March 29, 2015

Andy Weir's "The Martian": A Promising First Novel



I’m usually of the mind that I will like science fiction, but the burden of world building is such that it is so hard to get right that very few people do. The further out you push your plot, the more you have to explain, or at the very least, you have to know as background of the story you are telling. Weir solves that problem by making the world he talks about one that is very much like the contemporary world but with Martian missions. There’s relatively few time markers that I noticed –one of the crew on the ship that we meet has a collection of 70s music and sitcoms, so it can’t be so far that they are utterly dated. Or not. Like I said, there are very few time markers.
               
What the book is is mainly the log of Mark Watney, who is a member of the third Mars mission. He is both a botanist and a mechanical engineer. After a freak accident, the rest of his crew leaves him on the Martian surface, thinking he was dead. The rest of the book is about how Watney tries to survive and the rescue efforts taken by NASA to retrieve him. Overall, it is an interesting book, and it was an easy read.

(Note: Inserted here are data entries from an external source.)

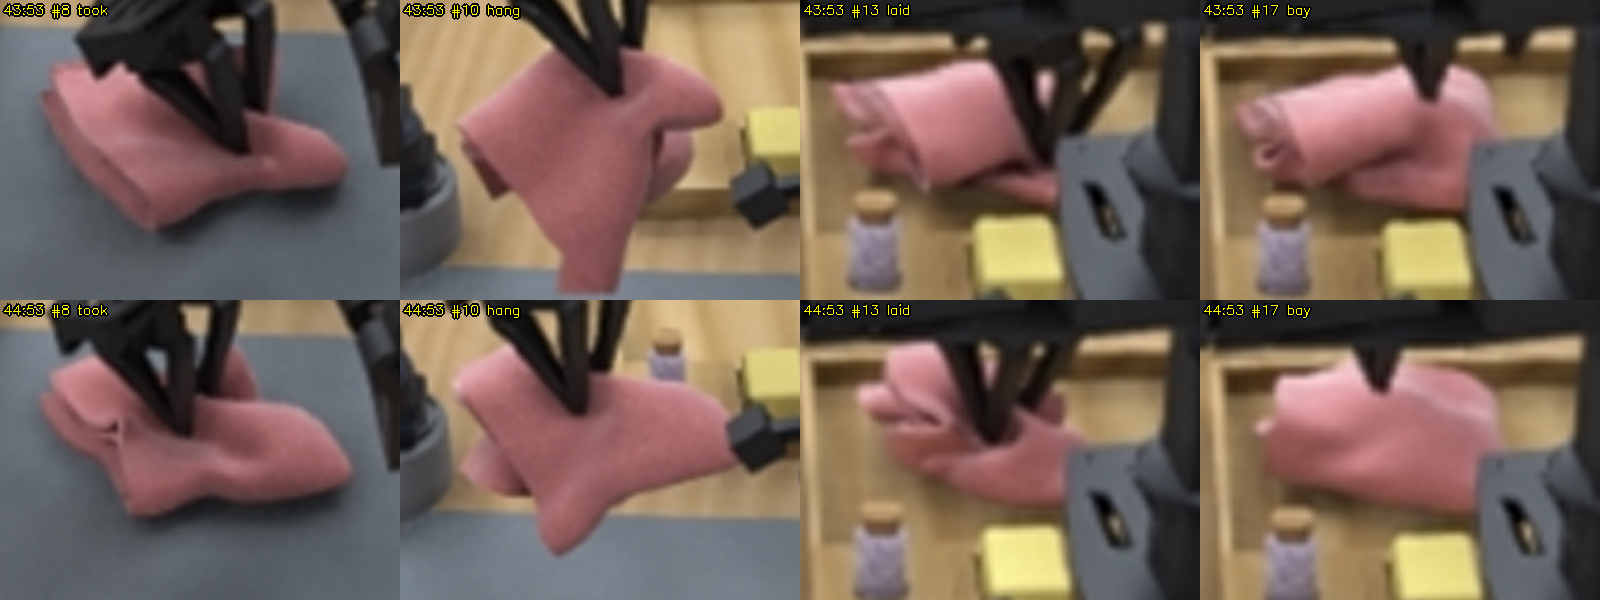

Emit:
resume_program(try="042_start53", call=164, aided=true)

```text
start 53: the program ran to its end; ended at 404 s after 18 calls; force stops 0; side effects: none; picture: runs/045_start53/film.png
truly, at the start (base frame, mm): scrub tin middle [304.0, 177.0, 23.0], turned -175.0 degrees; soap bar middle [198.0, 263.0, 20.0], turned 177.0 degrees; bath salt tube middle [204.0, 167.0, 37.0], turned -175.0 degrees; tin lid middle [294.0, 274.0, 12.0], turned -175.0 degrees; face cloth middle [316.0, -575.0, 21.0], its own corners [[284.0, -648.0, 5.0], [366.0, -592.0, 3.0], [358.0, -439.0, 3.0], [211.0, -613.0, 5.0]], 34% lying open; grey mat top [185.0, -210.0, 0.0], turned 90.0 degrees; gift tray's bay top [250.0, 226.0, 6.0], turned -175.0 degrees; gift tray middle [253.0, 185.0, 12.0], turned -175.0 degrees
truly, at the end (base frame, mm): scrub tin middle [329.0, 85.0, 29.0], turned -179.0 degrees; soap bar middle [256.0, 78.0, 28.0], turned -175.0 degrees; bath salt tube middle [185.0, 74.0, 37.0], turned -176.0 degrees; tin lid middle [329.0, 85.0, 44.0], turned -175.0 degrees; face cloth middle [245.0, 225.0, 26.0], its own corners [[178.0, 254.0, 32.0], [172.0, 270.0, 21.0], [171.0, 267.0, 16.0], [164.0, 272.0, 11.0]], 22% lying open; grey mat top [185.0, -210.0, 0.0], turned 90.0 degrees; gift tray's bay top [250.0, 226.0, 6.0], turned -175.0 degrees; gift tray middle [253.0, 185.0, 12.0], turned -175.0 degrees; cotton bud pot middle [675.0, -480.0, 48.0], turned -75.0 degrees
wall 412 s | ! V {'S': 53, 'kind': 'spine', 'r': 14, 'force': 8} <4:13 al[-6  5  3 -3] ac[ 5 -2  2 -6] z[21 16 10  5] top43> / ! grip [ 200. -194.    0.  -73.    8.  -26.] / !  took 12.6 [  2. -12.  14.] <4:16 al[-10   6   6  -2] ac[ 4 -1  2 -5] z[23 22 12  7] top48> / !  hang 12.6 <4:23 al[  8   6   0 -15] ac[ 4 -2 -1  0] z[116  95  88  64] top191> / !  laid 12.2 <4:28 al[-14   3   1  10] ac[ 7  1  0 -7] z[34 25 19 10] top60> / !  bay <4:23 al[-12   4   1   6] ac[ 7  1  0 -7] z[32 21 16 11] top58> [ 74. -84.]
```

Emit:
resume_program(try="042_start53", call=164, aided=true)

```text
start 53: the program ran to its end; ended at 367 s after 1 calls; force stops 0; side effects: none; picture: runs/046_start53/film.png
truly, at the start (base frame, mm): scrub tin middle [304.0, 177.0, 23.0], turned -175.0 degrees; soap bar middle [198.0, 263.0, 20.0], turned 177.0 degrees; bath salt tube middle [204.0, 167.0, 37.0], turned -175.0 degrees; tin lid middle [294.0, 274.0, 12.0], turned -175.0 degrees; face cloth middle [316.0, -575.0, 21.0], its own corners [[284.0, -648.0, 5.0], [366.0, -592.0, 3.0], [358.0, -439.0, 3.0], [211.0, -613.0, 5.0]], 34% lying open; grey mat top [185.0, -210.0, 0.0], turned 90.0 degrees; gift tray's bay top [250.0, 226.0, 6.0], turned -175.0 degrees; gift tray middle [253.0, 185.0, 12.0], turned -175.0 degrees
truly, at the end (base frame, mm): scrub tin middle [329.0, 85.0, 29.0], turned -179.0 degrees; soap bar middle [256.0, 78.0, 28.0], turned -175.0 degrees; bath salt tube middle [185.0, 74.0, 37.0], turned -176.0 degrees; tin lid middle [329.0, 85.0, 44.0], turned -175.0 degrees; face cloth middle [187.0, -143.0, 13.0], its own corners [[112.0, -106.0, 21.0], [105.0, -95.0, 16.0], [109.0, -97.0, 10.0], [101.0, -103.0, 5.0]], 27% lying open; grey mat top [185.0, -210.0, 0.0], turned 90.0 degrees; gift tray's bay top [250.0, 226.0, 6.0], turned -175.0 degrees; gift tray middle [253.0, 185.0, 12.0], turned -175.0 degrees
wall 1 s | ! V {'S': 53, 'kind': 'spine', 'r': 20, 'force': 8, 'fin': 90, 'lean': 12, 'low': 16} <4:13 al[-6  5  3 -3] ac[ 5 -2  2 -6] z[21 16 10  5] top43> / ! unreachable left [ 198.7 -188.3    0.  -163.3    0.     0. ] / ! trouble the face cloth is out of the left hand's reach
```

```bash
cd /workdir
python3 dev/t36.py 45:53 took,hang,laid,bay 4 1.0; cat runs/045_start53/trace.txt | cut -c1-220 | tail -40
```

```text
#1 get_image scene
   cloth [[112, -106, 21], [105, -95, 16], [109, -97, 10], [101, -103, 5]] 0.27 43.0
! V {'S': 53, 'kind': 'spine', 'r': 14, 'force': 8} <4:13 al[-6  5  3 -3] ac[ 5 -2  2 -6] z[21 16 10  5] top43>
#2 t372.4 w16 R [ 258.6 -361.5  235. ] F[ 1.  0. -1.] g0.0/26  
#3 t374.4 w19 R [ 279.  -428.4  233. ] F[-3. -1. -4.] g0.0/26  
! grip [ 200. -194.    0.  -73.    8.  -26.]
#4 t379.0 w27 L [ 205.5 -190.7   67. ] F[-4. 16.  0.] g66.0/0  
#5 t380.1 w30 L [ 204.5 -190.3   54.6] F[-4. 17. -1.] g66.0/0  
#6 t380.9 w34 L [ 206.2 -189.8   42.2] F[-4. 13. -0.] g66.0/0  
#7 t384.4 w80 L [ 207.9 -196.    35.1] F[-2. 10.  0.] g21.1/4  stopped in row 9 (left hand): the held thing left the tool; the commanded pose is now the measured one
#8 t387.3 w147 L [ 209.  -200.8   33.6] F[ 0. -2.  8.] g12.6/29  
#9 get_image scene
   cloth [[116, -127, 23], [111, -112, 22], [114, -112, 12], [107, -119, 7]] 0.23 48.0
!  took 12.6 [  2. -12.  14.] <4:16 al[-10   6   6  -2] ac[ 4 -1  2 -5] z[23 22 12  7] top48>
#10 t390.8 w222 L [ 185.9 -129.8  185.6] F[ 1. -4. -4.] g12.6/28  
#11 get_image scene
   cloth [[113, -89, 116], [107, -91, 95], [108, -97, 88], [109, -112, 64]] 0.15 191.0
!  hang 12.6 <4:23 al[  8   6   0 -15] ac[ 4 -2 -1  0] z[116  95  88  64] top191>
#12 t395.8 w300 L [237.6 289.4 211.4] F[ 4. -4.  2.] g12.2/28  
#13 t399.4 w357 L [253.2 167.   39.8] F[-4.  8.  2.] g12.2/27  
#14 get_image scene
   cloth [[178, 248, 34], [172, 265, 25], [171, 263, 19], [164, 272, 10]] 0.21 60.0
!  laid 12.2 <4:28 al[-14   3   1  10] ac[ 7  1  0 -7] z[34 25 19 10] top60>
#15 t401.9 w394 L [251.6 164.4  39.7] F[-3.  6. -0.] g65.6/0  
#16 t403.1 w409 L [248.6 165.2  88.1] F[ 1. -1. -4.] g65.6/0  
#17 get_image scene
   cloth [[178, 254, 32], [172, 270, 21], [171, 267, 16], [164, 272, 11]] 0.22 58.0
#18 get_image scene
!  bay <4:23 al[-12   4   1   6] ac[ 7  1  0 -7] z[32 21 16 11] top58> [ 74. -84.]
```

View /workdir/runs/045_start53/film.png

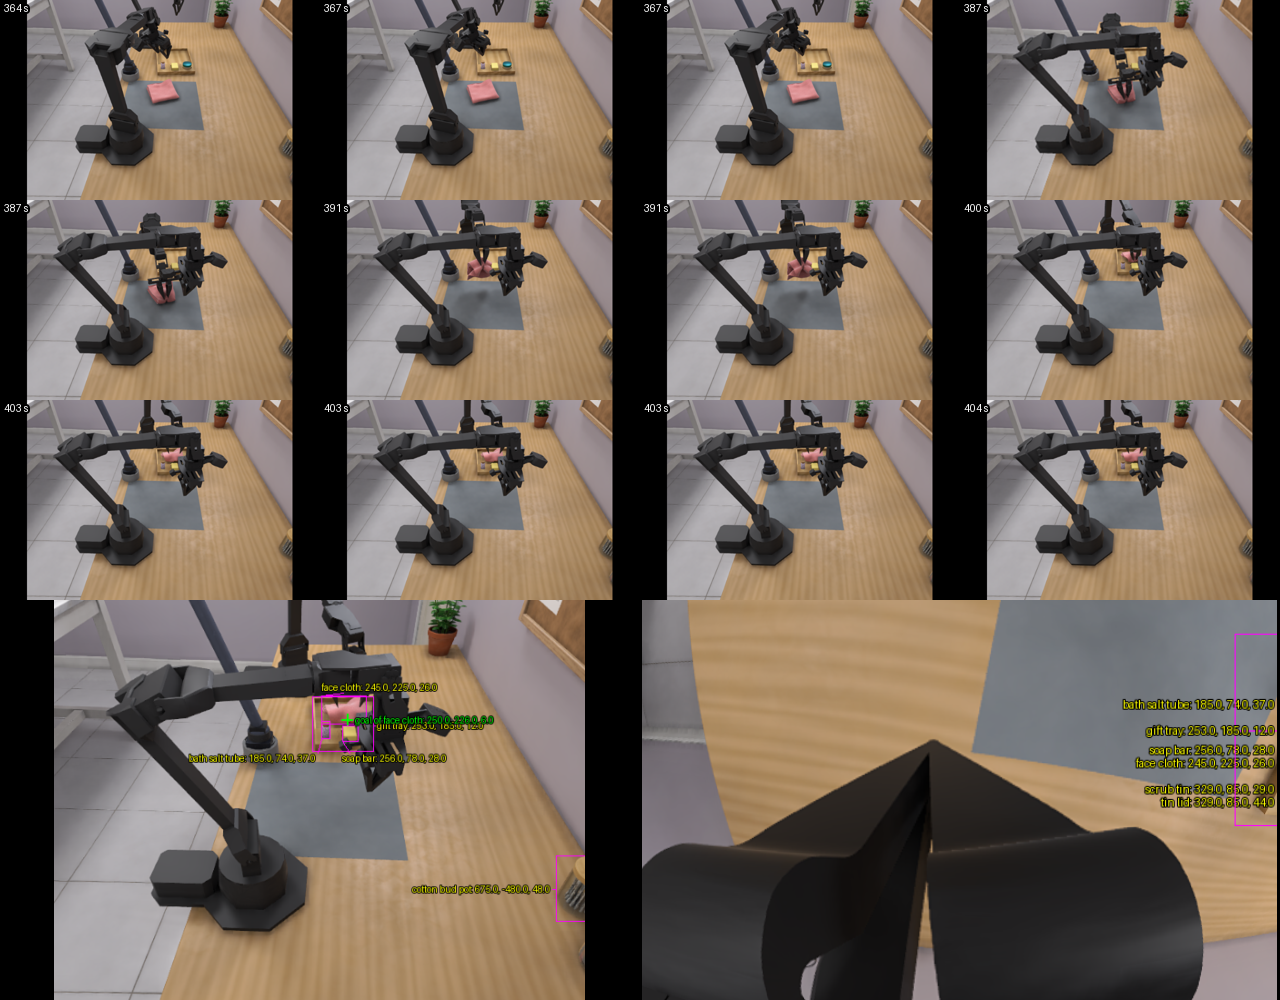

There are some issues, though. The bulk of the book is told through these logs he is inputting, and it tries to capture Watney’s personality, but they have the same sort of issues that everything written in epistolary form have – not all of the situations have a logical reason to explain why this person would be sitting down and explaining to whomever what happened in such detail. This is even stronger in the beginning, where there seems to be no hope, as he has been left for dead. There are additional problems with characterization. Watney’s first words in the book, as related to the log, is an F-Bomb. My first reaction to the character was that he didn’t come across as a super educated astronaut scientist. It took a while to really get a sense of the character’s voice, as for a huge chunk of the time; he is the narrator, inputting his logs.

A problem for me was structural. There was the log entry format, but then Weir slipped into a traditional third past omniscient for scenes at NASA and in the ship that his former crew occupied. It was as if he started in in the log format, but then he realized he wanted scenes off the surface of Mars and had to figure out a way to make that work. It doesn’t. If I were workshopping this, I would tell Weir that that was a point that needed work. He could have lost the log-entry structure and not lost any narrative urgency.

There is a further problem with characterization. Watney works alone, but I didn’t believe any of the relationships. At the beginning, as he was explaining through the log structure the other characters I didn’t feel any real warmth or depth of the relationship between these people who supposedly had spent a lot of time together. Even later, that never really developed for me. I was at first under the impression that Mark was an outsider for some reason, which was so under-worked. There’s also the problem that every one of the crew had like two doctorates, thus Watney was both a mechanical engineer and a botanist. It can be handwaved, but it is very important for the plot. Thus, it feels like a little much, like a super-hero with no weaknesses.

This leads into the narrative issues, in that so much of what Watney does is over explained. It goes back to the world building aspect. The author needs to know all this stuff to make the world work, but once he starts explaining everything it is too much for me. It made me think of that sort of dialogue in TV shows where once character says, “Run this through the GLC,” and the other replies, “You mean the gas-liquid chromatography machine?” And as a viewer, you know it’s just to tell the viewers what they talking about because they already know. It’s worse when they then go and explain the mechanism. Weir explains the mechanism.

I don’t point out all the flaws to be too critical. This is still a very well paced book that builds tension and makes you think how you would act if left behind on a Mars mission. The action builds and resolves and it is entirely satisfying. I’m just critical because of all that it is implies all that it could be, but it is not. I know I’ll watch for Weir’s next book with anticipation.